В целом, говоря о раннем авангарде, надо отметить, что его представители в основном занимались изучением кинематографической комплексности, действующей по принципам структуры музыкального произведения, по большому счету пытаясь заставить кино работать по принципам музыки (и наоборот). Многие режиссеры ставили перед собой задачу достигнуть ритмичности за счет детальной точности в сопоставлении визуального и звукового, буквально по тактам находя точки соответствия изображения и звука. Джейми Секстон в своей статье, посвященной звуковому измерению в раннем авангарде, называет проводимые эксперименты визуальной музыкой, а сам принцип работы с фильмом - «видимое как звук» (2009, с. 576).

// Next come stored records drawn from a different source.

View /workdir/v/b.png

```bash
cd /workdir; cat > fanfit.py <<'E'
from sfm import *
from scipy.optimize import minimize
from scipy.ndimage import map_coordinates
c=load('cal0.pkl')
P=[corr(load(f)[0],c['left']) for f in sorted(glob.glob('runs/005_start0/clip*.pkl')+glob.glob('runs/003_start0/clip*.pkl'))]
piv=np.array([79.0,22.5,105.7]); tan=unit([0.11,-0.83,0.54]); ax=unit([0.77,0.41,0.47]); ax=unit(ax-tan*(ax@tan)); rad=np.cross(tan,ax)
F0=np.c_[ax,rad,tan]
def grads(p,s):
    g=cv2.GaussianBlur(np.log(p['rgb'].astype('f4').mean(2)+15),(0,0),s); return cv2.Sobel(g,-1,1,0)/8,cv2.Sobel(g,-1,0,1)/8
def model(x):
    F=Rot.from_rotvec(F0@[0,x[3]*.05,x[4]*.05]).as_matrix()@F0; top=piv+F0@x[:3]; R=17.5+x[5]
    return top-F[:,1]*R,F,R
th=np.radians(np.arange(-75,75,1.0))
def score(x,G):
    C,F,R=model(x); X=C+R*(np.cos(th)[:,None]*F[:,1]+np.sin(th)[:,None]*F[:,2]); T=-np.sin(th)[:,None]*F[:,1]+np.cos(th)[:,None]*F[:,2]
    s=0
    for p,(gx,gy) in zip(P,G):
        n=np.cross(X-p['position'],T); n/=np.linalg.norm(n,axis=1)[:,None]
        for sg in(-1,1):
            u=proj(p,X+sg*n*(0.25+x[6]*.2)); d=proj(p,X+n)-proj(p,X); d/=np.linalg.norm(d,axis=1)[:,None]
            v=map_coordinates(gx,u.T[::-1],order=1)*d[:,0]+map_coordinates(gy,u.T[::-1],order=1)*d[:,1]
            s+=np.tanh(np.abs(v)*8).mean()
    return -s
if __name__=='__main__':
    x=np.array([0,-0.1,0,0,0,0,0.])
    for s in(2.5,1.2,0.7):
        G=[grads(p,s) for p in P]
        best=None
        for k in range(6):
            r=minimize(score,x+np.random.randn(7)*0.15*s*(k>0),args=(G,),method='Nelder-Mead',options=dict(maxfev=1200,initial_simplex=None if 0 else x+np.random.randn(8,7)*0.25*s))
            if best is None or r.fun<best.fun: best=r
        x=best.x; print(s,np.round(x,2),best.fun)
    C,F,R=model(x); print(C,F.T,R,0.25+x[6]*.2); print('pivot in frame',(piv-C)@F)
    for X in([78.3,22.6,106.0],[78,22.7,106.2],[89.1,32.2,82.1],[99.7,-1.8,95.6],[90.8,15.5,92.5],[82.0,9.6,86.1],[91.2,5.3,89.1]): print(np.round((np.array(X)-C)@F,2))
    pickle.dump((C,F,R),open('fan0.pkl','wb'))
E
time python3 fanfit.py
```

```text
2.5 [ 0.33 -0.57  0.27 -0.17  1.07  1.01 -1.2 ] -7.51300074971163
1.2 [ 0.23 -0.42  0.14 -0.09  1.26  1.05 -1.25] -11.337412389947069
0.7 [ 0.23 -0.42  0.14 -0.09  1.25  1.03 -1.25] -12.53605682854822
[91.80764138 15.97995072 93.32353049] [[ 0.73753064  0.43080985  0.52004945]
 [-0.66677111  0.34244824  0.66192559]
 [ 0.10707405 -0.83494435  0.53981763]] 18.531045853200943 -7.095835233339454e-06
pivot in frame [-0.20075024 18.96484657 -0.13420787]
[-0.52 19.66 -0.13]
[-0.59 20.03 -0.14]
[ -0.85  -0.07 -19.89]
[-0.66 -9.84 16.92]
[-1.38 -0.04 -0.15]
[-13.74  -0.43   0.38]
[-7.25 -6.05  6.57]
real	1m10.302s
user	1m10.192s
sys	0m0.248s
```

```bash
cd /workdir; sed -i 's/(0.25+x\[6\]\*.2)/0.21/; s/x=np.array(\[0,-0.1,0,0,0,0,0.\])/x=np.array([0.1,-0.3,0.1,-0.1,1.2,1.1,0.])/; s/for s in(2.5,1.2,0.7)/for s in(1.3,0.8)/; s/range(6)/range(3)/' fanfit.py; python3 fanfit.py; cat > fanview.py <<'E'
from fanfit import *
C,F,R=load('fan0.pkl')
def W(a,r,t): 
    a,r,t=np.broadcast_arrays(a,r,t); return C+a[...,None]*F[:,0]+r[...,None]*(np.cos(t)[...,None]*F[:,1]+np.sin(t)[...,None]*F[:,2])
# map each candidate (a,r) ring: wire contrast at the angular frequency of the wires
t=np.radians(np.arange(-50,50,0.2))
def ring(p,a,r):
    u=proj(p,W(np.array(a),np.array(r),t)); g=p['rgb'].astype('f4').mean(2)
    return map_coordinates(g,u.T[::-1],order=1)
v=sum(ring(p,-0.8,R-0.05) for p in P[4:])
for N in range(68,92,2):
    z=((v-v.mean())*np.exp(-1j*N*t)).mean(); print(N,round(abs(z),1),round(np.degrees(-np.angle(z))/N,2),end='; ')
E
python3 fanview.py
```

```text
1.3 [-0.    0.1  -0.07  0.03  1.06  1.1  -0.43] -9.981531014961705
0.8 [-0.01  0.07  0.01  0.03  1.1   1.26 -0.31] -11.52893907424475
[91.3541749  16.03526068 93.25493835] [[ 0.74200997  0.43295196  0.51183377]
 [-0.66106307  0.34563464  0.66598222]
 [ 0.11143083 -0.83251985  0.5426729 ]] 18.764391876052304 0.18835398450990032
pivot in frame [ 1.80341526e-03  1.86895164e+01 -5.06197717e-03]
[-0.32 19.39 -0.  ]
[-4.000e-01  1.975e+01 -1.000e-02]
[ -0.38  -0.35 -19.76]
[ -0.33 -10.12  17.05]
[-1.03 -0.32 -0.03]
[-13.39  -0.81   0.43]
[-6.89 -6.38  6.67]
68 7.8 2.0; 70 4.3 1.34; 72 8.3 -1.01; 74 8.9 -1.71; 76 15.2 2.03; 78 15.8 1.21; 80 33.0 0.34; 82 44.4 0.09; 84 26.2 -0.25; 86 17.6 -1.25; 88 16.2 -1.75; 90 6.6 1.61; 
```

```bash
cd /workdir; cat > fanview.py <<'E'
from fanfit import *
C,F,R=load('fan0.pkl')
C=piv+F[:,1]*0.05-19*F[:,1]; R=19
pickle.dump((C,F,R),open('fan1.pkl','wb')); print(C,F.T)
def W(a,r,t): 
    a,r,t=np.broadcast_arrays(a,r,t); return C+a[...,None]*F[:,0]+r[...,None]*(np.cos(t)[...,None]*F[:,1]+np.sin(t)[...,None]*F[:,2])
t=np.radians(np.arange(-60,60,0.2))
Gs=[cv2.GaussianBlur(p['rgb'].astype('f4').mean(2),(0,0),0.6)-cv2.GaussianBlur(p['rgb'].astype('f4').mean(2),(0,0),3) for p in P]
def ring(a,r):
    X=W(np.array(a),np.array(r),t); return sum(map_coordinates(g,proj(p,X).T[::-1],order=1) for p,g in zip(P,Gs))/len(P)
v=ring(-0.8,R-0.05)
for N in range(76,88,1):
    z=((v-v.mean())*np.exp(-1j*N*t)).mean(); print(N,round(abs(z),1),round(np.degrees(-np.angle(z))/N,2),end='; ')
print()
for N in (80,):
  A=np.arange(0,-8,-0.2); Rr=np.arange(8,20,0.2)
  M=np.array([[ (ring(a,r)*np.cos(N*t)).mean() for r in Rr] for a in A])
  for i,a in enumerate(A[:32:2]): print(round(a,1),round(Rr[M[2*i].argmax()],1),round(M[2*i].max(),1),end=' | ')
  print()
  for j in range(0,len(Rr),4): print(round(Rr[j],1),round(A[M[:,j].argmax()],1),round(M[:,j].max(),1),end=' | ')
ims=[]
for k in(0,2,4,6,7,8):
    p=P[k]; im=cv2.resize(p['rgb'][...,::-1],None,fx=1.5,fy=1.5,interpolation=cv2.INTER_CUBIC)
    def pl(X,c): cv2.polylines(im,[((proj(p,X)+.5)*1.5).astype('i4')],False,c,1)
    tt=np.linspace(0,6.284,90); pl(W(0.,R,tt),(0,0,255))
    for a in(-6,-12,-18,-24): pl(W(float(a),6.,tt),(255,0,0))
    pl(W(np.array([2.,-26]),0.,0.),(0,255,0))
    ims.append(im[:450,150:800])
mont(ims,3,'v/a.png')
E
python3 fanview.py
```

Изучение иных возможностей работы со звуковым рядом происходит уже с появлением следующей волны киноавангарда, выросшей из документалистики, в 1930-х гг. Особенно примечательной является ситуация с альтернативным британским кинематографом этого десятилетия, которая обозначилась появлением Сообщества кинематографистов (Film Society) и запуском критического журнала о кинематографе Close-Up, ранние статьи которого были посвящены именно перспективе использования звука в кино. Первый звуковой фильм режиссера направления Джона Грирсона «Траулер из Грэнтона» (1934 г.) включал в себя запись шумов моря, ветра, рева машин, а также голосов моряков, которые никогда не сопоставлялись с визуальными образами источников, их производящих. Таким образом, создавалась непреодолимая дистанция

между слышимым и видимым миром фильма, которые оказывались намеренно разделенными. В это же время проводились и радикальные эксперименты со звуком, например обратная перемотка звуковой дорожки (Базиль Райт, «Песня Цейлона», 1934 г.) и другие попытки разрушить ровную ткань музыкального повествования. Подобные эксперименты со звуком были направлены на изменение привычек, связанных с рецепцией фильма у зрителя.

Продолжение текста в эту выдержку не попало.